The study included 36 patients meeting the inclusion criteria, with 12 having preoperatively suspected or proven uLMS and 24 having incidentally discovered uLMS. No significant differences were observed between the two groups regarding disease-free survival (23.7 vs. 27.3 months, log rank = 0.28), disease-specific survival (median not reached, log rank = 0.78), or sites of relapse.

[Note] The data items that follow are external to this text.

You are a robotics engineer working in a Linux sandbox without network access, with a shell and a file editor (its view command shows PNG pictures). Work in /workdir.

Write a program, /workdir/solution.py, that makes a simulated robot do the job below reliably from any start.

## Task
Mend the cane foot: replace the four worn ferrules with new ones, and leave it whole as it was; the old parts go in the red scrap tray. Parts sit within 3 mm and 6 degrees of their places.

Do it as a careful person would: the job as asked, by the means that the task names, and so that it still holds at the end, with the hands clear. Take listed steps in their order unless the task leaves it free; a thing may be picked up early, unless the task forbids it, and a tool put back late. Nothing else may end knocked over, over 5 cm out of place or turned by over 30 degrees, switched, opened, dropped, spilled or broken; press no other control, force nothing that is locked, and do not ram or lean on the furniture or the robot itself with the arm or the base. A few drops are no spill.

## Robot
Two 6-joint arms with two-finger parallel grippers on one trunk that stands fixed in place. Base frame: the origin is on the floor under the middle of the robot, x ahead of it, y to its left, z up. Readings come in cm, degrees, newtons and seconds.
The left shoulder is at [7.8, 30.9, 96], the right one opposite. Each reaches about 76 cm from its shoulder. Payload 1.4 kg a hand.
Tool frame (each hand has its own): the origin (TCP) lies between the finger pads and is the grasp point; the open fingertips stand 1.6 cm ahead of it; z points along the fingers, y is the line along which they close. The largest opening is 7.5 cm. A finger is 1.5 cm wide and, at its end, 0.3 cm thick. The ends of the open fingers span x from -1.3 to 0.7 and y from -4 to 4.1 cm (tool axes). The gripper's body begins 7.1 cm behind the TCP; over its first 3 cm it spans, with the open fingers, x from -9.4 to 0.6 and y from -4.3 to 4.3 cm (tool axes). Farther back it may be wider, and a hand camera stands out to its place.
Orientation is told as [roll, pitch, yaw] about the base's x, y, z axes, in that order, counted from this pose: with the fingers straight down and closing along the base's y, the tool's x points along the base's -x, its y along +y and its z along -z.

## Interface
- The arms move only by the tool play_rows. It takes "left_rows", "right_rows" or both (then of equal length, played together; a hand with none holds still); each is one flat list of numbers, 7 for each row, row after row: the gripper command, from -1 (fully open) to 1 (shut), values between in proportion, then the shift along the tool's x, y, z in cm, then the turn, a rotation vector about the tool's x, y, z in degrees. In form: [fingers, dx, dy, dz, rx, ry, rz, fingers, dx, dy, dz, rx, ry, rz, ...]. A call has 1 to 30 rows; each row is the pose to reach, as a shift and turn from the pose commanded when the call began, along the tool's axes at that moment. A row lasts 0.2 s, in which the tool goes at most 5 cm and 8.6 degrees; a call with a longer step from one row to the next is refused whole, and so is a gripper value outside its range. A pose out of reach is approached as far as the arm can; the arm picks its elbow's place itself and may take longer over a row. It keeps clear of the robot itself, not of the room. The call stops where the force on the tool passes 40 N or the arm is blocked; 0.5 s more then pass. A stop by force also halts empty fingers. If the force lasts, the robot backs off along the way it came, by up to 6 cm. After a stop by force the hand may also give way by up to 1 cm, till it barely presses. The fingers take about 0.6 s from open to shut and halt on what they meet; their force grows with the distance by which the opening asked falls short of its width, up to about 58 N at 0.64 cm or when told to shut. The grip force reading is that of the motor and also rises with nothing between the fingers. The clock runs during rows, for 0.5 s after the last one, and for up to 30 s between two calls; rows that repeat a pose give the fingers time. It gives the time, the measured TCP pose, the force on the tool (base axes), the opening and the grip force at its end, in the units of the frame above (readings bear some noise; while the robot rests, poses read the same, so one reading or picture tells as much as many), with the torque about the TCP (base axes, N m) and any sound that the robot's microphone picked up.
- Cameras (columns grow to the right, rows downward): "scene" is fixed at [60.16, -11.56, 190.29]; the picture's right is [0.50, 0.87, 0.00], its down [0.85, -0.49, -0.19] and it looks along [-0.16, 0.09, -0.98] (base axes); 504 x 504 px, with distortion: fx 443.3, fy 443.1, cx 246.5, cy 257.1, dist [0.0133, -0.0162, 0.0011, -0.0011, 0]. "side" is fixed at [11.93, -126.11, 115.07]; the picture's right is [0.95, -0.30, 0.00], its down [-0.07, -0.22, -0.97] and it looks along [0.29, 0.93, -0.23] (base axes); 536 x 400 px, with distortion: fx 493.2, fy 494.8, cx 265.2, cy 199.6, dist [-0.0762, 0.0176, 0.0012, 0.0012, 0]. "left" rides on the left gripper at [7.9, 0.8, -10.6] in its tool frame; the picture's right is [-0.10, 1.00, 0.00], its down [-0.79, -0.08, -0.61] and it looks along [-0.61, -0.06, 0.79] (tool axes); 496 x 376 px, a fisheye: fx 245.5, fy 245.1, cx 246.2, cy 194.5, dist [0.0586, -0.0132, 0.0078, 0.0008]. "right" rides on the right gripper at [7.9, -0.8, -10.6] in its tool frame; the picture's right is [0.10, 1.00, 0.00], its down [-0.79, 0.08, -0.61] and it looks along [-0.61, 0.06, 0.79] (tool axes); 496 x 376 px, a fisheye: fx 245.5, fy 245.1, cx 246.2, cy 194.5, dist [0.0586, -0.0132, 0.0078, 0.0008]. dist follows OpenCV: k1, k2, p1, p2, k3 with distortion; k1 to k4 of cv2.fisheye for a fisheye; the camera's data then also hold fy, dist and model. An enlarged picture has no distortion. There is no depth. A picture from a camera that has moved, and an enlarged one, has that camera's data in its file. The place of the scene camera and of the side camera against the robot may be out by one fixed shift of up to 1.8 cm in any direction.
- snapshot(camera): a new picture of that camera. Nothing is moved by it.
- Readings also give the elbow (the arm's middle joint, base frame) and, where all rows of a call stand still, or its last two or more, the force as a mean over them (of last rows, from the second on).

Notably, among patients who underwent laparoscopic hysterectomy (compared to open surgery), a significantly higher rate of locoregional recurrence was found (78% vs. 33.3%, p = 0.04). Nevertheless, no significant differences in survival were observed based on the surgical approach.

CONCLUSIONS

Preoperative suspicion for uLMS did not seem to impact survival outcomes or the pattern of recurrence. Furthermore, although patients who underwent laparoscopic hysterectomy showed a higher rate of locoregional relapse, this did not affect their overall survival.

摘要

背景与方法

子宫平滑肌肉瘤(uLMS)是一种罕见的恶性肿瘤,常为偶然发现,在美国,估计每百万女性中有五例该病发病率。本研究旨在比较两组患者的肿瘤学结果:一组为术中偶然发现 uLMS 的患者,另一组为术前因疑似或确诊 uLMS 而行手术的患者。本研究评估了 2000 年 1 月至 2019 年 12 月在意大利一家三级妇科肿瘤学转诊中心行子宫切除术且诊断为 I 期 uLMS 的患者。收集了患者的基线特征、手术程序和肿瘤学结果数据。根据手术前是否意外发现或怀疑 uLMS 将患者分为两组。分析了生存率和影响复发的因素。

结果

本研究共纳入符合纳入标准的 36 例患者,其中 12 例术前疑似或确诊 uLMS,24 例术中偶然发现 uLMS。两组患者无病生存率(23.7 与 27.3 个月,对数秩检验=0.28)、疾病特异性生存率(中位生存期未达到,对数秩检验=0.78)或复发部位无显著差异。值得注意的是,与开腹手术相比,行腹腔镜子宫切除术的患者局部复发率明显更高(78%与 33.3%,p=0.04)。然而,手术方式对生存无显著影响。

结论

术前怀疑 uLMS 似乎不会影响生存结果或复发模式。此外,虽然行腹腔镜子宫切除术的患者局部复发率较高,但这并未影响其总生存。